Robust (sandwich) standard errors¤

statsmodels:

result = sm.Poisson(y, X).fit(cov_type="HC3")

glmax:

result = glmax.infer(fitted, stderr=glmax.HuberError())

Residuals¤

statsmodels:

result.resid_pearson    # Pearson residuals
result.resid_deviance   # deviance residuals

glmax:

pearson  = glmax.check(fitted, diagnostic=glmax.PearsonResidual())
deviance = glmax.check(fitted, diagnostic=glmax.DevianceResidual())
quantile = glmax.check(fitted, diagnostic=glmax.QuantileResidual())

Quantile residuals are also available — they're randomised probability integral transform residuals and are especially useful for discrete families like Poisson and Binomial, where Pearson and deviance residuals don't follow a clean reference distribution.

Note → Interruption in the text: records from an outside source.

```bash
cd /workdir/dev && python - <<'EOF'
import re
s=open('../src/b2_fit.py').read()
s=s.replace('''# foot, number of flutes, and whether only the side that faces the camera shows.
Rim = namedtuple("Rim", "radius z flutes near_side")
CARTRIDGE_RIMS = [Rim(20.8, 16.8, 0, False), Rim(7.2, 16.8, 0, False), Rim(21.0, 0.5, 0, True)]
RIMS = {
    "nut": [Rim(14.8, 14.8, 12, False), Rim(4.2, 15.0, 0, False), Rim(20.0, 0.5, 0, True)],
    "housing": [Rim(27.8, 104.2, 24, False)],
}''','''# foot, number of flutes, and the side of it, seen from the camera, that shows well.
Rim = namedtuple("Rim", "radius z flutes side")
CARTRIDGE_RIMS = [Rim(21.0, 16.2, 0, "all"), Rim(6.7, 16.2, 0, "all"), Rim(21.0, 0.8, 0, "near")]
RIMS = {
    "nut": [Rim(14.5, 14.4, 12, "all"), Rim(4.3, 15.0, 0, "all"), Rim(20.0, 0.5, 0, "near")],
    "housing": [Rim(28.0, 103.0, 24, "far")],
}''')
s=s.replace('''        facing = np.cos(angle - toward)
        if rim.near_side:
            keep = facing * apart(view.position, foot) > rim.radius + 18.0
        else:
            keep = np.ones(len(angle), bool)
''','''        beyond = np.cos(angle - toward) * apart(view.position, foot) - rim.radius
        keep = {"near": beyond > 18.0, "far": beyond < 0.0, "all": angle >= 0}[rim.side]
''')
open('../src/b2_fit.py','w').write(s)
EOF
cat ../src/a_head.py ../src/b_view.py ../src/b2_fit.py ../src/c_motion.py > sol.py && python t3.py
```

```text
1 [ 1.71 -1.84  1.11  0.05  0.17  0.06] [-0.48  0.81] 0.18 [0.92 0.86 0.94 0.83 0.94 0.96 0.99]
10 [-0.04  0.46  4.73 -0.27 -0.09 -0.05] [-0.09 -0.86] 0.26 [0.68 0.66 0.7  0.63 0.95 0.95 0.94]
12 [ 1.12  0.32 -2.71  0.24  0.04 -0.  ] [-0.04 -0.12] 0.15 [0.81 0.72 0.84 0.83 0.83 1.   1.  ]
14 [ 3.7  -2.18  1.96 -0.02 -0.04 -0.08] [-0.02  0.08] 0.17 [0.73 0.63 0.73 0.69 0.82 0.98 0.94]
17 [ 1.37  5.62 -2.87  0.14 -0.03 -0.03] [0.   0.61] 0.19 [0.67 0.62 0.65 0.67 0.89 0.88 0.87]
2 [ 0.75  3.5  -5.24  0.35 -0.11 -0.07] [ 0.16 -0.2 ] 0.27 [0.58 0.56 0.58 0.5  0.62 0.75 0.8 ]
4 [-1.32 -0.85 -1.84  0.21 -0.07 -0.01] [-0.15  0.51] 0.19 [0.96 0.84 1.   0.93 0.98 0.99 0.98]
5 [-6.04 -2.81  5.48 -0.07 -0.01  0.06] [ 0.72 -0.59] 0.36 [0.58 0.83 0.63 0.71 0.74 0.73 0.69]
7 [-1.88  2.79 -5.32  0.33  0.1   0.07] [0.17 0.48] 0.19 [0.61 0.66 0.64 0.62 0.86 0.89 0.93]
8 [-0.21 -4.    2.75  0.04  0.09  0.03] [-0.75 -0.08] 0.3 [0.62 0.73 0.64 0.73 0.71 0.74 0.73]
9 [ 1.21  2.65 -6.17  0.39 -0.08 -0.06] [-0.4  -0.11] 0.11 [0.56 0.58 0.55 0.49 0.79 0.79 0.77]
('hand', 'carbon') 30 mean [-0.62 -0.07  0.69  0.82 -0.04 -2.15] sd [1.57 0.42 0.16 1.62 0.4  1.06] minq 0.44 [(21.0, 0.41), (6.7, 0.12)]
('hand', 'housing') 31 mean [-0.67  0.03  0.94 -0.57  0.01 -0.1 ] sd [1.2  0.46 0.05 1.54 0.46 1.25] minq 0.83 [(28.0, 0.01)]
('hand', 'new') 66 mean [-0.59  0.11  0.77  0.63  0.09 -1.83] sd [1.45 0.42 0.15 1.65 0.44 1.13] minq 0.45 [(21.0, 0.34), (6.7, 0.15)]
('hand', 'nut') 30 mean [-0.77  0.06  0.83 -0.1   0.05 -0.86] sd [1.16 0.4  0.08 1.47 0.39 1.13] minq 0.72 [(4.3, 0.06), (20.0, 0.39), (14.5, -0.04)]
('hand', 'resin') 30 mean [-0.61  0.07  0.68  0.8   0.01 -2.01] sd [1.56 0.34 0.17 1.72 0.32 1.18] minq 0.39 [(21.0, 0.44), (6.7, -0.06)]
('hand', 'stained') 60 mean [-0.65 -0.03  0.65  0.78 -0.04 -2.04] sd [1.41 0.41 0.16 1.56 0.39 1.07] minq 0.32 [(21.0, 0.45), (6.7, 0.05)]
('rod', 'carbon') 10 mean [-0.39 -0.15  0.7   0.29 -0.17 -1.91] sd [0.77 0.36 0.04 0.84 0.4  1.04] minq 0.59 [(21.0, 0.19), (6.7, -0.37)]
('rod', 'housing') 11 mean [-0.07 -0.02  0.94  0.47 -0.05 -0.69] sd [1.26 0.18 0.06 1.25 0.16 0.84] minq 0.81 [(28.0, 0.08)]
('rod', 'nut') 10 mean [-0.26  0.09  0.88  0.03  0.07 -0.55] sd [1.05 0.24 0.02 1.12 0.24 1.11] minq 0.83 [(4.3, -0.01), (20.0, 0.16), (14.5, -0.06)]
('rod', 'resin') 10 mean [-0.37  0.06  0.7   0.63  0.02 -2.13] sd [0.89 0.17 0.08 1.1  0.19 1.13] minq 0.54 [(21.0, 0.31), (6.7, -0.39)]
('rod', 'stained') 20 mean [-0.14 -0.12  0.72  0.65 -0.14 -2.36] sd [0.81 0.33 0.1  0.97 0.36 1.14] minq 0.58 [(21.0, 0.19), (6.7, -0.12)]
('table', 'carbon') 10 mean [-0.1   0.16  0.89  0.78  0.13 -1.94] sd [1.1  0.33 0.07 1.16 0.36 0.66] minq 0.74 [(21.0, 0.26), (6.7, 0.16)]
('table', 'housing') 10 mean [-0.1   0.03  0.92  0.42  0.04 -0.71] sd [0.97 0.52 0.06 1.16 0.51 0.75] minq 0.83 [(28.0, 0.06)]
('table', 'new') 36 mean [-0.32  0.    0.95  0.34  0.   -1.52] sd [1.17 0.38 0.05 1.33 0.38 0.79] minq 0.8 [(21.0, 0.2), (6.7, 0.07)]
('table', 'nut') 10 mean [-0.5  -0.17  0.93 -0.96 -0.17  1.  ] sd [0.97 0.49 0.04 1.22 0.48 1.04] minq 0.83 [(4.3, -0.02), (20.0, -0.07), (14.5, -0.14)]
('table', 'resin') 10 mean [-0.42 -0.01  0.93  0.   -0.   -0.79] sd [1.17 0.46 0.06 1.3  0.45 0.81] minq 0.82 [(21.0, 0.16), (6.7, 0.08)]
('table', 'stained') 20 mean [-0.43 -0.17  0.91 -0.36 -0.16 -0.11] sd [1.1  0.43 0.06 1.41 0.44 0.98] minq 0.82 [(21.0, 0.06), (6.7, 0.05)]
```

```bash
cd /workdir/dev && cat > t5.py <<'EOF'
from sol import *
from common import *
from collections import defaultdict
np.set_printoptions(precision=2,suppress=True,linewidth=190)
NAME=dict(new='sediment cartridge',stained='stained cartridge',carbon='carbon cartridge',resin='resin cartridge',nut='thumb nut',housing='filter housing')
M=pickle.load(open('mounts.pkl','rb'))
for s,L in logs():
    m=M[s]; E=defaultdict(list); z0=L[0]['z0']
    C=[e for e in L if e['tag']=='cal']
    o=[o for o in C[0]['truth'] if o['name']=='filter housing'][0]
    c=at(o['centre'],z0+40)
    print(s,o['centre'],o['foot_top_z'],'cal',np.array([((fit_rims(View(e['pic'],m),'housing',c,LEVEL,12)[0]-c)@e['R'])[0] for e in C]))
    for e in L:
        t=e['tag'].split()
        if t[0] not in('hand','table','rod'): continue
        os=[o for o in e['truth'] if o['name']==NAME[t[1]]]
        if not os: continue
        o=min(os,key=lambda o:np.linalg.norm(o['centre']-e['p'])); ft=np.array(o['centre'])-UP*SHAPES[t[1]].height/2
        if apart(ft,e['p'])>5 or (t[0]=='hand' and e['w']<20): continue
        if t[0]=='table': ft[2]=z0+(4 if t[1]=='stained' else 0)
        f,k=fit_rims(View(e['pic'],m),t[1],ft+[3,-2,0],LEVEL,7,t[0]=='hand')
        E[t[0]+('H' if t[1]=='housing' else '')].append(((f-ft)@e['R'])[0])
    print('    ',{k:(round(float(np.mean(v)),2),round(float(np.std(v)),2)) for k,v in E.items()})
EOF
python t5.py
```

Goodness-of-fit statistics¤

statsmodels:

result.deviance          # residual deviance
result.pearson_chi2      # Pearson χ²
result.aic               # AIC

glmax:

gof = glmax.check(fitted, diagnostic=glmax.GoodnessOfFit())
gof.deviance       # residual deviance
gof.pearson_chi2   # Pearson χ²
gof.aic            # AIC

What glmax doesn't have (yet)¤

A few things statsmodels provides that glmax doesn't yet support:

.summary() formatted tables — inference results are structured arrays, not formatted text. Use result.params.beta, result.se, etc. directly.
Dispersion inference — standard errors on the dispersion parameter for Gaussian and Gamma are on the roadmap.
Weights — observation weights are not part of the core grammar yet.

What glmax adds¤

Beyond the API differences, glmax is built on JAX, which gives you:

Batched fitting — fit the same model to hundreds of response vectors simultaneously with eqx.filter_vmap.
Gradients through fit — jax.grad and jax.jvp work through the fit itself via an Implicit Function Theorem-based custom derivative rule.
JIT compilation — all verbs compile on first call and run fast on CPU, GPU, or TPU thereafter.

See JAX Transformations for examples.